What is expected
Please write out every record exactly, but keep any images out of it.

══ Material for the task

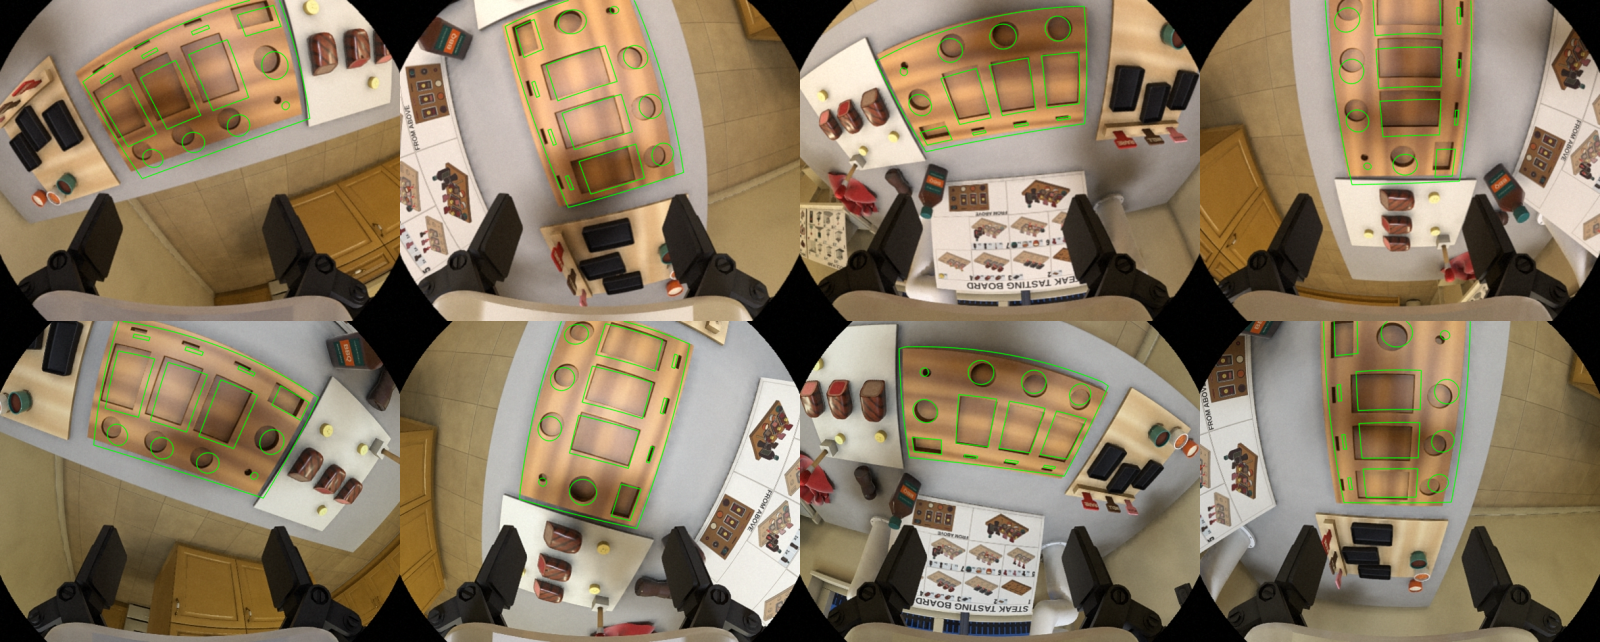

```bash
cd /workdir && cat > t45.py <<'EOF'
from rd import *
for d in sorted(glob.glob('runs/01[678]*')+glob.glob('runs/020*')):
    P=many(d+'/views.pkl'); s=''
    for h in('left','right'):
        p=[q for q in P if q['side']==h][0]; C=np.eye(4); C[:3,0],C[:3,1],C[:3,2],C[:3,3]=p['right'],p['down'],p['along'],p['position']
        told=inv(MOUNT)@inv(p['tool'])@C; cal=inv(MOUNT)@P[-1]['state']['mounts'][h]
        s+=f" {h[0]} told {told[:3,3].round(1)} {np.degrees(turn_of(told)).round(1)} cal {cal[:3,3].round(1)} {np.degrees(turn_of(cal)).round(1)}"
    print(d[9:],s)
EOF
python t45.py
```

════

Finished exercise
```bash
cd /workdir && cat > t45.py <<'EOF'
from rd import *
for d in sorted(glob.glob('runs/01[678]*')+glob.glob('runs/020*')):
    P=many(d+'/views.pkl'); s=''
    for h in('left','right'):
        p=[q for q in P if q['side']==h][0]; C=np.eye(4); C[:3,0],C[:3,1],C[:3,2],C[:3,3]=p['right'],p['down'],p['along'],p['position']
        told=inv(MOUNT)@inv(p['tool'])@C; cal=inv(MOUNT)@P[-1]['state']['mounts'][h]
        s+=f" {h[0]} told {told[:3,3].round(1)} {np.degrees(turn_of(told)).round(1)} cal {cal[:3,3].round(1)} {np.degrees(turn_of(cal)).round(1)}"
    print(d[9:],s)
EOF
python t45.py
```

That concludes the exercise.